Even with reading them together I never did get all of it. This was a very complicated story. One charecter was in it twice, one as Mary in 1945 and as Polly in 1941. That kind of gave me a headache for a while intil I got a firm grip on it. I never did figuire out the Eileen-Colin link (???) butI really liked the Vicar and was glad that worked out.
There was a I scene in the War Museum that I especially loved because I have been there and went through the Blitz exhibit. It was exactly like it was described in the book.
I was an amazing story and I felt it was a real tribute to the people of London. On day in 1984 when I was at Jenny's house in Scotland her elderly Aunt came up from London for a visit. On a cold rainy day while Jenny was away from home her Aunt and I spent a long afternoon together. I was lucky and came up with an inspired question and asked her if she lived in London during the blitz.She said yes and I asked her what it was like. It was like I had opened a spigot. She talked about it all afternoon and I was absolutely fascinated. It was such a huge thing to have lived through and she obviously remembered everything about what she lived through. In my mind the book paid tribute to people like Jenny's Aunt Ciss.

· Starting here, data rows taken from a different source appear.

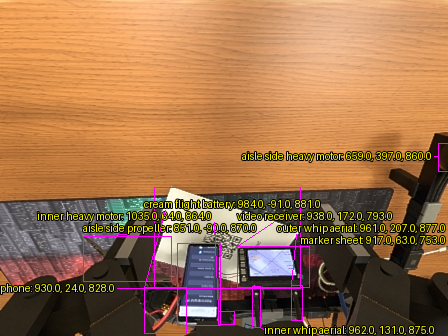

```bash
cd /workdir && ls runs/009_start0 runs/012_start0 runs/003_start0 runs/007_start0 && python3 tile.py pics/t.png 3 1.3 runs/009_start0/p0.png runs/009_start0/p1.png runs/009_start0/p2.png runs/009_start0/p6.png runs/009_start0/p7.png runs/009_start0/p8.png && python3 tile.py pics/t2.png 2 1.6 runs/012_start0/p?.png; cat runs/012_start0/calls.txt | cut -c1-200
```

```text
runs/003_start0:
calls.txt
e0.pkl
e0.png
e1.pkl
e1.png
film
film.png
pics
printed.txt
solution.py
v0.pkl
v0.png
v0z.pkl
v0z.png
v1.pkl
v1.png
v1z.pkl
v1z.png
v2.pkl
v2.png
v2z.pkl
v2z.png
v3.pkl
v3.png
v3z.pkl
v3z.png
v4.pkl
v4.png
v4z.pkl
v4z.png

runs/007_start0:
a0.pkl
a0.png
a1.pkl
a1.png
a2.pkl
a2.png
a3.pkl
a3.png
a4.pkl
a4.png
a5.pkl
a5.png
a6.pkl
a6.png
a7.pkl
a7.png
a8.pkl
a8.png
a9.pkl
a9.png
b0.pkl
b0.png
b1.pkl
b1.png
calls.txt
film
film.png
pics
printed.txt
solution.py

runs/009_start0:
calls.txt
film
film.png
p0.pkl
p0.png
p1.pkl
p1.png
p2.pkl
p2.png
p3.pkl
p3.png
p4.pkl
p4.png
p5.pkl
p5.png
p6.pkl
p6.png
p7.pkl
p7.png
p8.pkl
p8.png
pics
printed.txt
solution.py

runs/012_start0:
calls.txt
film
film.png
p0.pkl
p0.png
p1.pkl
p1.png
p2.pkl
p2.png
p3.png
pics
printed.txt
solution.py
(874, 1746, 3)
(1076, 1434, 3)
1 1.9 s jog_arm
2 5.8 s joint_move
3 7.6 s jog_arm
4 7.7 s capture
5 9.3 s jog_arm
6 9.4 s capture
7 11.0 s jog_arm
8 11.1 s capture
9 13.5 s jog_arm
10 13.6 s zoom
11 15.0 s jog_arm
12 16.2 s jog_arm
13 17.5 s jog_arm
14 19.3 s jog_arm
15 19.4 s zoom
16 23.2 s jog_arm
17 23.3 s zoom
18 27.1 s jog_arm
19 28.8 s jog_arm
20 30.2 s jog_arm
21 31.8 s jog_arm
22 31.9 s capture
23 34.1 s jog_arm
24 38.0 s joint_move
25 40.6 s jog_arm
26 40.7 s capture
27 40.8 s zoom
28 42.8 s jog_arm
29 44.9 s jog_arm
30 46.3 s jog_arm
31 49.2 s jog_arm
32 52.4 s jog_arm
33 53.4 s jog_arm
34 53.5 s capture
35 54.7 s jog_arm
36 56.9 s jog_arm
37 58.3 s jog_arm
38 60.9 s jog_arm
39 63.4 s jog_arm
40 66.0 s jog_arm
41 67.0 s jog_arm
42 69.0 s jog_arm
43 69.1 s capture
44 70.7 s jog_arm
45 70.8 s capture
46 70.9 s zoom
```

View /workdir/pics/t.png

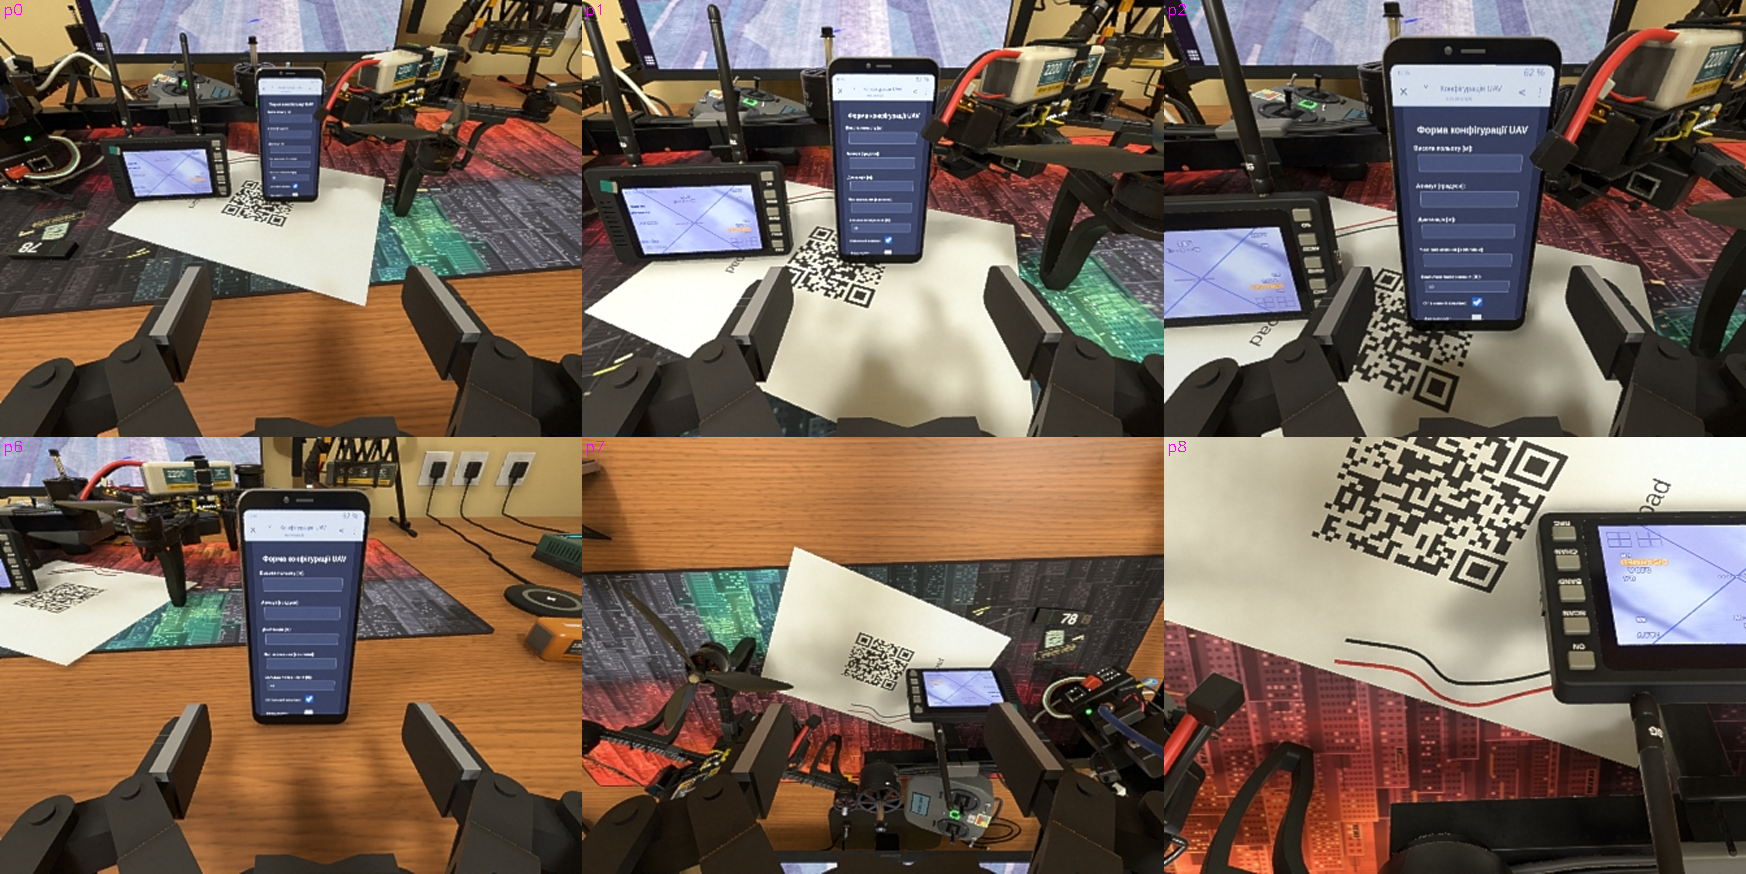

I put those books on my hard drive and at some point I am going to listen to them again as one big book. My brain has a hard enough time with them without a long interuption in the middle.
Thursday, November 4, 2010
Rated 5 Stars
Format: Audio Book
This was a do over for me. Here is my review from when I read it back in April.
My original review of Blackout
It was immediately evident to me that 1.) I read on an entirely different level than I listen, and 2.) mood plays a huge part in how I feel about a book when I read it.
There are so many characters at the beginning, that it's hard to keep them straight. The reader/listener is getting the viewpoints of three main characters, historians Polly, Eileen and Mike, all time traveling to WWII England for first person experiences during the London Blitz. Polly as a shop clerk in London during the Blitz, Eileen as a maid in the north of England to observe child evacuees from London, and Mike to Dover to observe ships returning from the evacuation of British troops from Dunkirk. They all worry incessantly about every thing they do and whether what they've done has changed history. This got so tiresome that if this had been a book I probably would have wall banged it at least once. I would have picked it back up and continued to read it though. :) Also the number of obstacles the characters encountered every time they tried to so something felt contrived. However . . .
But I gave a 5 star rating on this journal for my reread that was AFTER I real the sequel (?) All Clear. These books do not stand alone. It is all one book and Blackout ends in the middle of the story. At the end of All Clear things made sense that annoyed the heck out of me in Blackout although I still thought that the characters agonized to much over every little thing they said or did.
These are great books but the plot is very complicated and multi layered. Be warned.